Pattie Boyd Calls the Songs George Harrison and Eric Clapton Wrote About Her ‘Haunting’
Former actor and model Pattie Boyd was married to two of the biggest rock stars, George Harrison and Eric Clapton. Boyd met George on the set of The Beatles’ A Hard Day’s Night in 1964. They married in 1966. However, Boyd fell in love with Clapton in the early 1970s.
Both rock stars could not communicate their feelings to Boyd and, instead, chose to write some of rock’s best love songs about her. Boyd thinks those songs are “haunting.”
Boyd said George Harrison and Eric Clapton had an ‘inability to communicate their feelings through normal conversation’

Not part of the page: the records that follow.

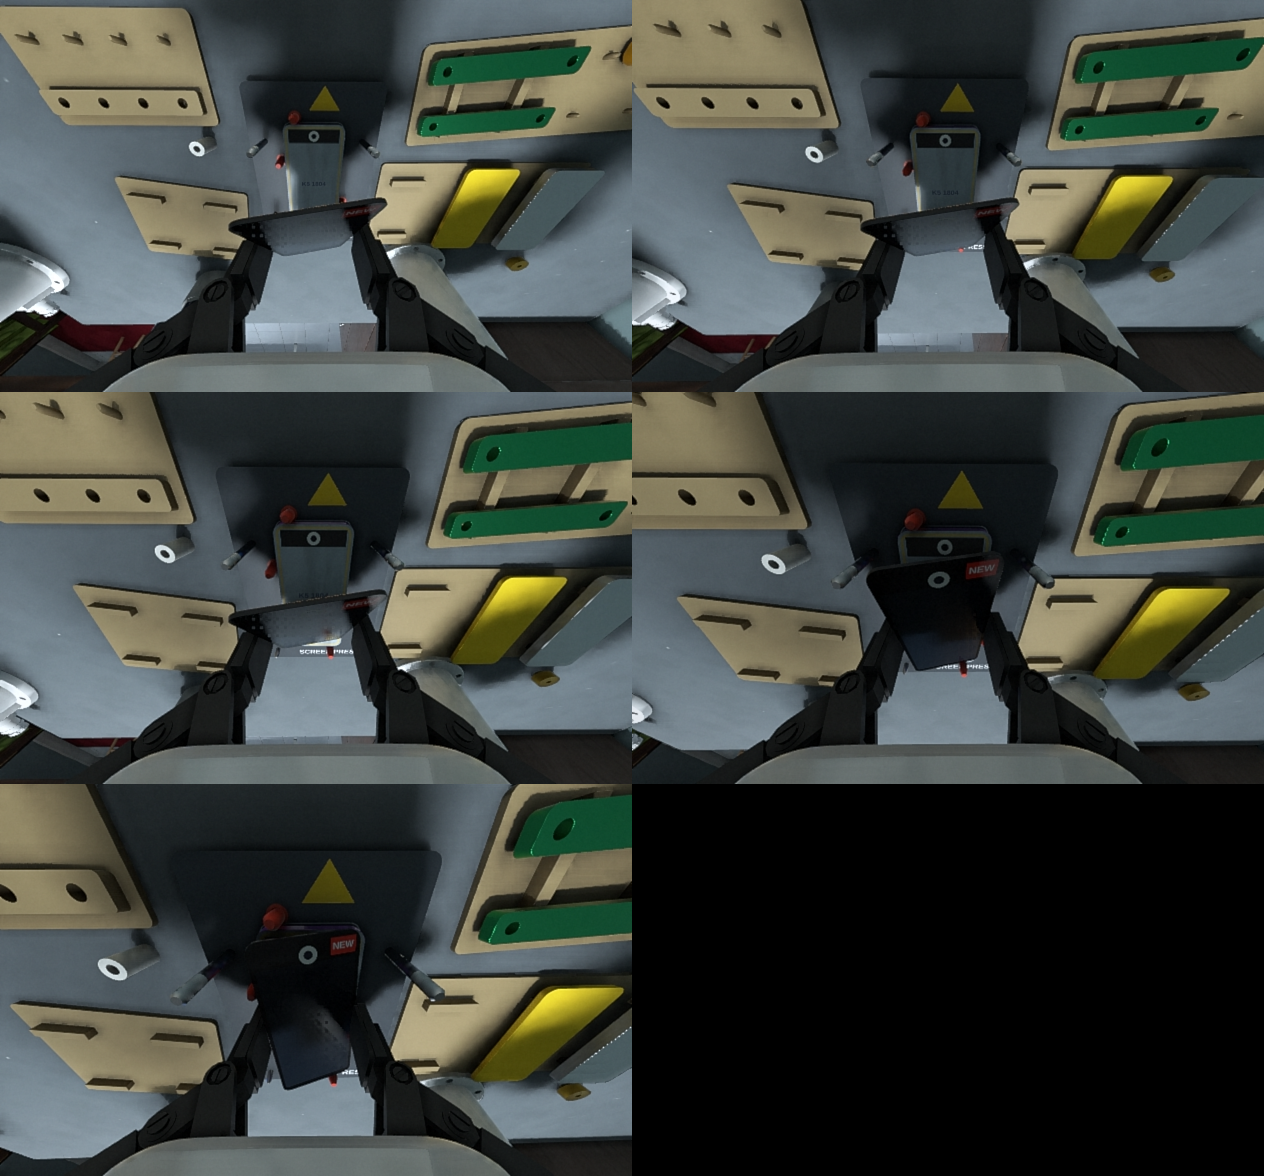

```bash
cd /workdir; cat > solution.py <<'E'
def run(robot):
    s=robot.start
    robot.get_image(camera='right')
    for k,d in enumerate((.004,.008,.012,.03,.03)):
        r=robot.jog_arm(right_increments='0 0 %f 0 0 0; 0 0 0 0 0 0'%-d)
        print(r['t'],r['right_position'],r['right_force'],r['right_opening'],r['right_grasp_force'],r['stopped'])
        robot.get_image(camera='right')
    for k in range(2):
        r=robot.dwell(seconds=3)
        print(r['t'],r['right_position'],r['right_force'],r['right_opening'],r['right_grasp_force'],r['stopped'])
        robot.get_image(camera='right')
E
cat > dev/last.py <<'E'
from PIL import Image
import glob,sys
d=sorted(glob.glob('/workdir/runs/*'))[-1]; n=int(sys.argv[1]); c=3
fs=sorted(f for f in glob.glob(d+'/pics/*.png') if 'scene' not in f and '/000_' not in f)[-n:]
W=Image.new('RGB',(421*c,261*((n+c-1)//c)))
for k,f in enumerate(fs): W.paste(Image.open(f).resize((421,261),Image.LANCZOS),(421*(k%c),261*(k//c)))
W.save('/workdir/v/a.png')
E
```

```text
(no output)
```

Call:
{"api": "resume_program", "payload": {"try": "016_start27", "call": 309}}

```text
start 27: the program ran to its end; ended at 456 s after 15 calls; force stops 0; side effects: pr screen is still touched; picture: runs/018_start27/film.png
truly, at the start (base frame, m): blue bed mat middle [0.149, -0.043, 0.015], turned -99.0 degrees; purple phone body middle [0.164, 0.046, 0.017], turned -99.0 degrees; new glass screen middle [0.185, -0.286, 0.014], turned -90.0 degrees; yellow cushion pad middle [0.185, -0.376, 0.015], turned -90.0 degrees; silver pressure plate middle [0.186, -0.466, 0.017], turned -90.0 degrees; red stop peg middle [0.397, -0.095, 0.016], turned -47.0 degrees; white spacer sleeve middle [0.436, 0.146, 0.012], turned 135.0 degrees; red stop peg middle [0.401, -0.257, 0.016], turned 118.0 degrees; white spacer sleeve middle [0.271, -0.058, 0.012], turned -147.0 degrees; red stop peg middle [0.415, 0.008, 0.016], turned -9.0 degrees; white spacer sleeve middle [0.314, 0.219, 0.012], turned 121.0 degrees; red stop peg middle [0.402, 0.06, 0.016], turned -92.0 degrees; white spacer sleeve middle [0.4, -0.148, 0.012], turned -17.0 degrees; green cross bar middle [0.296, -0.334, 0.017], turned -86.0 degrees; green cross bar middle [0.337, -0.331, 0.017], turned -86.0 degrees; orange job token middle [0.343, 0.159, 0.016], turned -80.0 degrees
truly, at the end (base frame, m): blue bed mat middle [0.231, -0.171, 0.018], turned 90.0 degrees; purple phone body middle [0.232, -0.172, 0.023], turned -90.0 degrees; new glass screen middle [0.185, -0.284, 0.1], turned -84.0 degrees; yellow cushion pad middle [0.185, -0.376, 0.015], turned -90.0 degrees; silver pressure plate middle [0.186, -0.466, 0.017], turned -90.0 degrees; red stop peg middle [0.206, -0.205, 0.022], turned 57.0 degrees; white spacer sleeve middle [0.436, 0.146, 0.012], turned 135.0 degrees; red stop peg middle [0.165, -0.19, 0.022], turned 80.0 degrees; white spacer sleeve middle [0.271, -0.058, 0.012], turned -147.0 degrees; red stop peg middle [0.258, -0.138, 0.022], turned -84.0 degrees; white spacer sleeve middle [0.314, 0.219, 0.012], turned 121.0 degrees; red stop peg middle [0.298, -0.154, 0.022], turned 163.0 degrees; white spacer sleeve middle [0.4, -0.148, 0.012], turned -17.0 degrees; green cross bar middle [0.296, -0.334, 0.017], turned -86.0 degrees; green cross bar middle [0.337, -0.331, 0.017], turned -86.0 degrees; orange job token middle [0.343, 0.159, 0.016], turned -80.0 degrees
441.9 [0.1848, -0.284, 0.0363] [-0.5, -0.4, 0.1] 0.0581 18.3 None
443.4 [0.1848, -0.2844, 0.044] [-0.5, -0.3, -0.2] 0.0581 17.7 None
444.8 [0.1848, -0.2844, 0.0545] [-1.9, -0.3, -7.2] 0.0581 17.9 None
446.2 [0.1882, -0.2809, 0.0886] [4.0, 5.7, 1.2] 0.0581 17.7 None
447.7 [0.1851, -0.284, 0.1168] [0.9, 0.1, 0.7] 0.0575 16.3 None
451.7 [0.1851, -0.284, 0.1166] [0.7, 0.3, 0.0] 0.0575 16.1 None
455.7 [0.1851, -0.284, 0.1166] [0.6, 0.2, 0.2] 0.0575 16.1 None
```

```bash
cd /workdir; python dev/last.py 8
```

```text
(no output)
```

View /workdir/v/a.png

Unintentionally and simultaneously, Boyd became George and Clapton’s muse in the late 1960s. In an interview for Harper’s Bazaar, Taylor Swift asked Boyd, “What do you feel might be a factor that artists want to communicate with you through song?”
Boyd replied, “I think in my case both George and Eric had an inability to communicate their feelings through normal conversation. I became a reflection for them.”
George wrote numerous songs for Boyd, including “If I Needed Someone” and one of his best love songs ever, “Something.” Clapton showed Boyd his love by playing her his song, “Layla.” Later, when they got together, Clapton wrote “Wonderful Tonight” about how lovely Boyd looked before going out one night.
Instead of talking about the drama between them (i.e., Clapton and Boyd being in love), George and Clapton engaged in a guitar battle to win Boyd. Even during a critical time in their lives, they couldn’t express their feelings except through music. Clapton won.
“I just hid in my shell, pretending it wasn’t happening,” Boyd told The Age. “It’s the way musicians behave. On reflection, I think it was really beautiful.”
George and Boyd officially divorced in 1977, and Boyd married Clapton in 1979.
Boyd said the songs George and Clapton wrote about her were ‘haunting’
The actor and model told The Age she was flattered when her husband wrote “Something” for her.
“‘Oh my God, that’s really exciting,'” she told George. “I felt totally flattered and thrilled when he said it was about me. But I didn’t realise it was going to be such a fabulous song. The Beatles went back into the studio and added more instruments. But the version I like best is the one George played me in my kitchen, in its raw state.”
As for “Layla,” Boyd’s reaction to the song was a combination of “horror and jubilation,” The Age wrote. “She felt the song was so explicit that everyone in their circle would know she was the seductive Layla, and that by writing it, Clapton was forcing her into a doorway of no return. On the other hand, it was a priceless gift.
“The song got the better of me,” Boyd wrote in her book, Wonderful Today. “With the realisation that I had inspired such passion and such creativity, I could resist no longer.”
Which of the three songs penned about her does Boyd love most? “That’s a difficult question to answer,” Boyd said. “I find them all so haunting. They’re incomparable.”
Boyd said the former Beatle was her soulmate
Reflecting on her marriages to two of the biggest rock stars of the 1960s, Boyd said George and Clapton were utterly different.
Boyd said, “George was a soulmate, Eric was a playmate.” She added that George was the love of her life. However, she loved them both in her way.